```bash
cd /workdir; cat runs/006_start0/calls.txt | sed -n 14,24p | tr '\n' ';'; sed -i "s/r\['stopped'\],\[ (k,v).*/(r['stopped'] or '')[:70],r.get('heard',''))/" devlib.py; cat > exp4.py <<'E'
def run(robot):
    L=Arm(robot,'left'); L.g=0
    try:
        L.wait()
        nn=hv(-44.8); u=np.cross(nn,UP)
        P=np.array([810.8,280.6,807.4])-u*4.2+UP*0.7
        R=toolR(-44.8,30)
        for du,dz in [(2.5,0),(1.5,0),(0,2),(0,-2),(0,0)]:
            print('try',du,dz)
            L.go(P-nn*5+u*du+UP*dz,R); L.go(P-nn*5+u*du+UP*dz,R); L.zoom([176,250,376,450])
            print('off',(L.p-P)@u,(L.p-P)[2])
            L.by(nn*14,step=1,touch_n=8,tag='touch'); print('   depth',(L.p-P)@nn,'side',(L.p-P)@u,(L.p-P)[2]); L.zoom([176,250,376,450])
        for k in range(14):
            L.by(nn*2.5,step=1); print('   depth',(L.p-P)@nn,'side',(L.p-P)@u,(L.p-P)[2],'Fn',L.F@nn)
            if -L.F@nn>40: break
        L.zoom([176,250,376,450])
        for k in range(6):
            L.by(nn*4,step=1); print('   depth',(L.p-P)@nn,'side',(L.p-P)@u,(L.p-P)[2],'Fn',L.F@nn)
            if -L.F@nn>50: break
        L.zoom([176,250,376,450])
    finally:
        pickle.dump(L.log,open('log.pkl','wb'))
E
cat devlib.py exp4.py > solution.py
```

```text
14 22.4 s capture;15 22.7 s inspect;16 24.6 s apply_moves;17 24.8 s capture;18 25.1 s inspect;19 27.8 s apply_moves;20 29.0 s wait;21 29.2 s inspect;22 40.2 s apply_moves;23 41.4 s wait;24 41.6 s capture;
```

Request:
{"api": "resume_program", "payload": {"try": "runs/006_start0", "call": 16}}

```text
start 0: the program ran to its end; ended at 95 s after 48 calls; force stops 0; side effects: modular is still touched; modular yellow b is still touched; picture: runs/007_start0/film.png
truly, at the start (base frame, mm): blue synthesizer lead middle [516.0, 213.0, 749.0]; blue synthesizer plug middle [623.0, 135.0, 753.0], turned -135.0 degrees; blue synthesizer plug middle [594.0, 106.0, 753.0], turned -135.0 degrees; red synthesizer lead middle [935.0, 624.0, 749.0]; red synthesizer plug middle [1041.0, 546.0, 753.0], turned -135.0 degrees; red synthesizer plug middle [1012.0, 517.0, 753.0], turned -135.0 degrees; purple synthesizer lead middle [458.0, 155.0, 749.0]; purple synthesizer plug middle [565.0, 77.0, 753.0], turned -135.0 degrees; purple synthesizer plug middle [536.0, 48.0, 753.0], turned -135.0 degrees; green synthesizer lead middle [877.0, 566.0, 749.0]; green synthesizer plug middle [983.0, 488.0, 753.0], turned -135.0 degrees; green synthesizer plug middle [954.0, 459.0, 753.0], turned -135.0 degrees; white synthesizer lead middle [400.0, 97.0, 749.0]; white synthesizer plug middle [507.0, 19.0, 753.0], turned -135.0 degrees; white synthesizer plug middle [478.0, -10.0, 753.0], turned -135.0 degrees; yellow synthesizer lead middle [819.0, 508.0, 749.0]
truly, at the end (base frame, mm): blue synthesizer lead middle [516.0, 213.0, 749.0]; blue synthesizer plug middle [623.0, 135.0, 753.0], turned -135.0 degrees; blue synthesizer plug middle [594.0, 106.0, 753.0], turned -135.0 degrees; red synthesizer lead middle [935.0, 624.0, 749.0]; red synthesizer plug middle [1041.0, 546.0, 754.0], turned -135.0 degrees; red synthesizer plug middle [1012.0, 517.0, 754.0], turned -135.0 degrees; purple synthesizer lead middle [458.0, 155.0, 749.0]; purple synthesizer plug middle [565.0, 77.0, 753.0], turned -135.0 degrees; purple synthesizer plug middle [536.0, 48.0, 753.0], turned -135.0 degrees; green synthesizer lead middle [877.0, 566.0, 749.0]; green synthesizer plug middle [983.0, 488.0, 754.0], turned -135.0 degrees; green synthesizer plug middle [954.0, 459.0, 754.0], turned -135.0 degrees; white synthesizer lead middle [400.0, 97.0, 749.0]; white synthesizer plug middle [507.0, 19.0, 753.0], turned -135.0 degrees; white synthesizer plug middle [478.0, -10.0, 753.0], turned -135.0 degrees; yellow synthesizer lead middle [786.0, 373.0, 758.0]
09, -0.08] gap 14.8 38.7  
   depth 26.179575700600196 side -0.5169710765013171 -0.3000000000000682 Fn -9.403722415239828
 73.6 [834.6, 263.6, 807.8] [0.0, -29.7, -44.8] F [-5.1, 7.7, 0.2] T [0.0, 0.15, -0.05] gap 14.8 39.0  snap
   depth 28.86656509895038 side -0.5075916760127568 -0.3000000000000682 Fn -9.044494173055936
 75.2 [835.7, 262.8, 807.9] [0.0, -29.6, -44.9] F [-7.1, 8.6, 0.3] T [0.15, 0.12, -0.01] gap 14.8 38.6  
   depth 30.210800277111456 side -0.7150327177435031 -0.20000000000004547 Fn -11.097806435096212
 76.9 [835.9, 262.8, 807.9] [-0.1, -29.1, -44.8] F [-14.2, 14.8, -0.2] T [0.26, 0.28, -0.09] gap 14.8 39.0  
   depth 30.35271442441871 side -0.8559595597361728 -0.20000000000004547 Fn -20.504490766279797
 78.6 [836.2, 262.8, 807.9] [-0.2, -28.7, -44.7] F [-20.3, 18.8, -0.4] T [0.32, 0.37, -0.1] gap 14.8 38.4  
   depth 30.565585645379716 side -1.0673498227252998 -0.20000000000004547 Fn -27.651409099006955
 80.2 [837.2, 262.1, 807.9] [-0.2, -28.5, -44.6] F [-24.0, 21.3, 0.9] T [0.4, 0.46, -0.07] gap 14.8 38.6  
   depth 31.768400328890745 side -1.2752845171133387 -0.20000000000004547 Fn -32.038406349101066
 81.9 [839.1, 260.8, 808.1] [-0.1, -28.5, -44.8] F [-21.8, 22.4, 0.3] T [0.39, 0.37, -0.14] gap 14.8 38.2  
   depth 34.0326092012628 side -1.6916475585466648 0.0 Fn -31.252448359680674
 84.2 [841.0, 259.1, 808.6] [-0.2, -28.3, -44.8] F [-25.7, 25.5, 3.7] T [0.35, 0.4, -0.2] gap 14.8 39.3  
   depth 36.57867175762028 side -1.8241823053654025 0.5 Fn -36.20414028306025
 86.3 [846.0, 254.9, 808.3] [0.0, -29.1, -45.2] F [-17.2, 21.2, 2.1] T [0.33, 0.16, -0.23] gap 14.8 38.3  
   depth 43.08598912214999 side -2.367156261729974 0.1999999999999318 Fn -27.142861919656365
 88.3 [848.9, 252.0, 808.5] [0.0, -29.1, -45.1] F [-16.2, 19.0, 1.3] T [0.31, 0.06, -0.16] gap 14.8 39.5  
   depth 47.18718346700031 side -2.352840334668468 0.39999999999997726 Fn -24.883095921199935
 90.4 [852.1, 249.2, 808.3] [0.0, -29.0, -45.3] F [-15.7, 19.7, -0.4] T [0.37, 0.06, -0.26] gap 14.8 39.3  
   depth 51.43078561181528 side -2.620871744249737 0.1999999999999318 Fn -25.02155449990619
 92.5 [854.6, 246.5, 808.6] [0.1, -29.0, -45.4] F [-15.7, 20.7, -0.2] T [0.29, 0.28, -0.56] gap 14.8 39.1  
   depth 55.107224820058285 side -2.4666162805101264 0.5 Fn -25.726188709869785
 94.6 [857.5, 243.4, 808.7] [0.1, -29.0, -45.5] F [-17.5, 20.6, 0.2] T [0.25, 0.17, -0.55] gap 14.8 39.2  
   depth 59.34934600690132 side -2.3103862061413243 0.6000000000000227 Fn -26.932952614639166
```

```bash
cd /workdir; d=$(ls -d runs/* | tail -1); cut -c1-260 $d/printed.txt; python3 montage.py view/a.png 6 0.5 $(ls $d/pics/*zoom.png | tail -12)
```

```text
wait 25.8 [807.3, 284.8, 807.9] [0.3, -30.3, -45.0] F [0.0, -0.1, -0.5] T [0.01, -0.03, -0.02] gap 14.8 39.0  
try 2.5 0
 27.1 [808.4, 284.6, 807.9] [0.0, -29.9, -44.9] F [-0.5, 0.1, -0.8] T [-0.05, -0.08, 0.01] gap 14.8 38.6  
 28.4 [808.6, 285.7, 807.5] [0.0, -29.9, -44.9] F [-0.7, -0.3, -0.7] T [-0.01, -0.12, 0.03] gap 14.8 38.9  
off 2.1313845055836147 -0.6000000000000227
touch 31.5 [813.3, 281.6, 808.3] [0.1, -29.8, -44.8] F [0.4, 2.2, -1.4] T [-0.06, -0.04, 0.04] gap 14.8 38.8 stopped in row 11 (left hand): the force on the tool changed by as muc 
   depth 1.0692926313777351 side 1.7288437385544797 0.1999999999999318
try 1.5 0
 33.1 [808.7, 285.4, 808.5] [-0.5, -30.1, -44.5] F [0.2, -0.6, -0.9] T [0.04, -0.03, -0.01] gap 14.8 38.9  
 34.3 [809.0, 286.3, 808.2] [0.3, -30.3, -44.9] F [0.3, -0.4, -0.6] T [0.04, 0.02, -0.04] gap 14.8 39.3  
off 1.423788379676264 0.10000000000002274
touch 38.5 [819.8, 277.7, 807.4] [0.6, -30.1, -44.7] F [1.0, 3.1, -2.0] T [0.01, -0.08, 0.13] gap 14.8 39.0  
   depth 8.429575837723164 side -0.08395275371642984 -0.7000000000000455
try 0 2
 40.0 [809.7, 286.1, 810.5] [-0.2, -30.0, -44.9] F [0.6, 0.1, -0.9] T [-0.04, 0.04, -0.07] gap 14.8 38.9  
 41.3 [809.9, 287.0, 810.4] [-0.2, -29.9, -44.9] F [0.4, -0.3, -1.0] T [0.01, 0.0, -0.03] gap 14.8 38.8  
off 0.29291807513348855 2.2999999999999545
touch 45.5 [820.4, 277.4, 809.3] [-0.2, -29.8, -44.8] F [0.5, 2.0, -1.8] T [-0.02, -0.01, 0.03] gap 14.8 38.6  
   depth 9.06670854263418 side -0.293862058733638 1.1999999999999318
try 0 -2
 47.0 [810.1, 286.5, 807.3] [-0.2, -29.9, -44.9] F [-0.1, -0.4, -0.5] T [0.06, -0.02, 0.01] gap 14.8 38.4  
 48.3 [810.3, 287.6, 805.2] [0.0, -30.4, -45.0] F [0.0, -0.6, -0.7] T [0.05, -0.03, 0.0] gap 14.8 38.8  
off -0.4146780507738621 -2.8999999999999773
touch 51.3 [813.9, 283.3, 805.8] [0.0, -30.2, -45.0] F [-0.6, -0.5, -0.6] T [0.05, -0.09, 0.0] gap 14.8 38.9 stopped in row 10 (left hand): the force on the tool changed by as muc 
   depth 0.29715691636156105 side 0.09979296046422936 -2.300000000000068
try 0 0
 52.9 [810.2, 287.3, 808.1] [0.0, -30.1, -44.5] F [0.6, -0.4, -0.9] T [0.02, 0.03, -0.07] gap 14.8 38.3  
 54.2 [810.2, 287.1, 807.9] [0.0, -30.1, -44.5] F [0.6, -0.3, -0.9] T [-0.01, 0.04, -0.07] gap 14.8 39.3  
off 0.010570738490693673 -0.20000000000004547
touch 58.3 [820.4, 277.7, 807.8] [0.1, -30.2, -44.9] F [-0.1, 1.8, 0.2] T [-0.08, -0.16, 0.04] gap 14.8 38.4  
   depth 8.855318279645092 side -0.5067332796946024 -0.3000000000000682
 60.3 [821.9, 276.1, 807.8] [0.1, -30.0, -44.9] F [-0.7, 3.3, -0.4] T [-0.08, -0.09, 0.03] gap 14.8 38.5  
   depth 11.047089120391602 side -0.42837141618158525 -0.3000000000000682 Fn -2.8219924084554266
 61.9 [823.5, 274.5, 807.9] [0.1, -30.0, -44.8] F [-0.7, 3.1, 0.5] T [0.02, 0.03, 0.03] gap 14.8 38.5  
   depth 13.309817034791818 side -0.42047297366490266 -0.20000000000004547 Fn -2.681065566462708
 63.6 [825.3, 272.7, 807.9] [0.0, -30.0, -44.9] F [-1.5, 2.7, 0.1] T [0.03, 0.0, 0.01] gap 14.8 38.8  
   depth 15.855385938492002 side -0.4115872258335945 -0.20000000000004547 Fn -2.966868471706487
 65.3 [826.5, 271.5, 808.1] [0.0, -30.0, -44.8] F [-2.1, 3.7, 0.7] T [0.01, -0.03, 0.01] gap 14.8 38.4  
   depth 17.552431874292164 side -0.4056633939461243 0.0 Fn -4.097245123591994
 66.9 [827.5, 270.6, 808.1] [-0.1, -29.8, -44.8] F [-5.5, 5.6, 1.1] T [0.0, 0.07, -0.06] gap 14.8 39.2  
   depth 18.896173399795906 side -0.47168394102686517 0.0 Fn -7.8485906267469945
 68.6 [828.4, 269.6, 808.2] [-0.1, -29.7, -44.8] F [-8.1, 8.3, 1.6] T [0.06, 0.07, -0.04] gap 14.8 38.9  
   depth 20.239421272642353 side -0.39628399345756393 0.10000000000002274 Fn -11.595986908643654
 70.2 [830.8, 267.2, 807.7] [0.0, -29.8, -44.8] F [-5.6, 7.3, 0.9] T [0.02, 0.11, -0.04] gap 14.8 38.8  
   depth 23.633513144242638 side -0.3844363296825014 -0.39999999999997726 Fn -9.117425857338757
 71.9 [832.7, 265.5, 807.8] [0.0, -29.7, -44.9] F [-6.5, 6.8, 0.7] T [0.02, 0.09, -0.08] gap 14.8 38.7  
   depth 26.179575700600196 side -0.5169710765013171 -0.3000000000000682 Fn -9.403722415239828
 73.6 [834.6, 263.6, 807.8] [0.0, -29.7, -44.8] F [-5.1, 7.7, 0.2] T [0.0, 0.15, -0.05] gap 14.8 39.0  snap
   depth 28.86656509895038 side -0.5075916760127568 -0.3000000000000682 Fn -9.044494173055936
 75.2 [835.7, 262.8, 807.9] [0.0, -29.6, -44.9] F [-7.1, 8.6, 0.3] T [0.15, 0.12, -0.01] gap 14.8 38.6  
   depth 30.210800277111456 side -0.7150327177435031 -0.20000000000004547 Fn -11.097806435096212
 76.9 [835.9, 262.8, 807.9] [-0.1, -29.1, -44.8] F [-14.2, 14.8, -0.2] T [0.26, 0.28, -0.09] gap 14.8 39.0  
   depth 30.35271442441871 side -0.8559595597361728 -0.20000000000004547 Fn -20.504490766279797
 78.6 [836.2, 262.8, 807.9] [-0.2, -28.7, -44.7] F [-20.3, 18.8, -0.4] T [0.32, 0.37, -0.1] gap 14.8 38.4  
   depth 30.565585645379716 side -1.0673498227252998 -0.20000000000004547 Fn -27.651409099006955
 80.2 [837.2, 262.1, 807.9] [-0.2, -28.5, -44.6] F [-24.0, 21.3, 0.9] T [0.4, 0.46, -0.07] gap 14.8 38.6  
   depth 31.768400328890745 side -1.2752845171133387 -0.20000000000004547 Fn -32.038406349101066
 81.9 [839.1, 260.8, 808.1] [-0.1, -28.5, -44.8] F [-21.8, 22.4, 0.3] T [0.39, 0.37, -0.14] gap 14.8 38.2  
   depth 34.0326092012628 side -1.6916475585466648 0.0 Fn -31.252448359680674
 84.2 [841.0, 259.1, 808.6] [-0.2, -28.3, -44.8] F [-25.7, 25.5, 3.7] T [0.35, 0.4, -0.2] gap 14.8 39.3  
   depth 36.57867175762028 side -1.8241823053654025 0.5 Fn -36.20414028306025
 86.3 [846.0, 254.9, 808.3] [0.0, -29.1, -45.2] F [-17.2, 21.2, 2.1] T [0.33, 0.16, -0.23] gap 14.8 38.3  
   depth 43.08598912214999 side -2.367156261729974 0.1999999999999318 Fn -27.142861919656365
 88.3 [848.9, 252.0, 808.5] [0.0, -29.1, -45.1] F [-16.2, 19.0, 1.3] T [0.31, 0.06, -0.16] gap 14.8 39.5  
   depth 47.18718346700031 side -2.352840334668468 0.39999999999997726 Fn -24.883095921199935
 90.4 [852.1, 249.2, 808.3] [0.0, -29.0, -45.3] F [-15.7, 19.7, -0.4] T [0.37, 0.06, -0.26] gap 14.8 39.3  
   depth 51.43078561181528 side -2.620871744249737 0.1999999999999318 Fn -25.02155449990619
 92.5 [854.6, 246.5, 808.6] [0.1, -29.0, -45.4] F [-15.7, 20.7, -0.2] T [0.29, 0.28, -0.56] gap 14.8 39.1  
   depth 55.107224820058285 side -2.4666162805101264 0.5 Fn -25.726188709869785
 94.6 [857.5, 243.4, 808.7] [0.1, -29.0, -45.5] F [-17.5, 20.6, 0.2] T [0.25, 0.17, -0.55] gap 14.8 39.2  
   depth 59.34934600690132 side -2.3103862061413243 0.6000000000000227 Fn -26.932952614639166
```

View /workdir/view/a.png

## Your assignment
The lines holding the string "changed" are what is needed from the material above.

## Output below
touch 31.5 [813.3, 281.6, 808.3] [0.1, -29.8, -44.8] F [0.4, 2.2, -1.4] T [-0.06, -0.04, 0.04] gap 14.8 38.8 stopped in row 11 (left hand): the force on the tool changed by as muc 
touch 51.3 [813.9, 283.3, 805.8] [0.0, -30.2, -45.0] F [-0.6, -0.5, -0.6] T [0.05, -0.09, 0.0] gap 14.8 38.9 stopped in row 10 (left hand): the force on the tool changed by as muc 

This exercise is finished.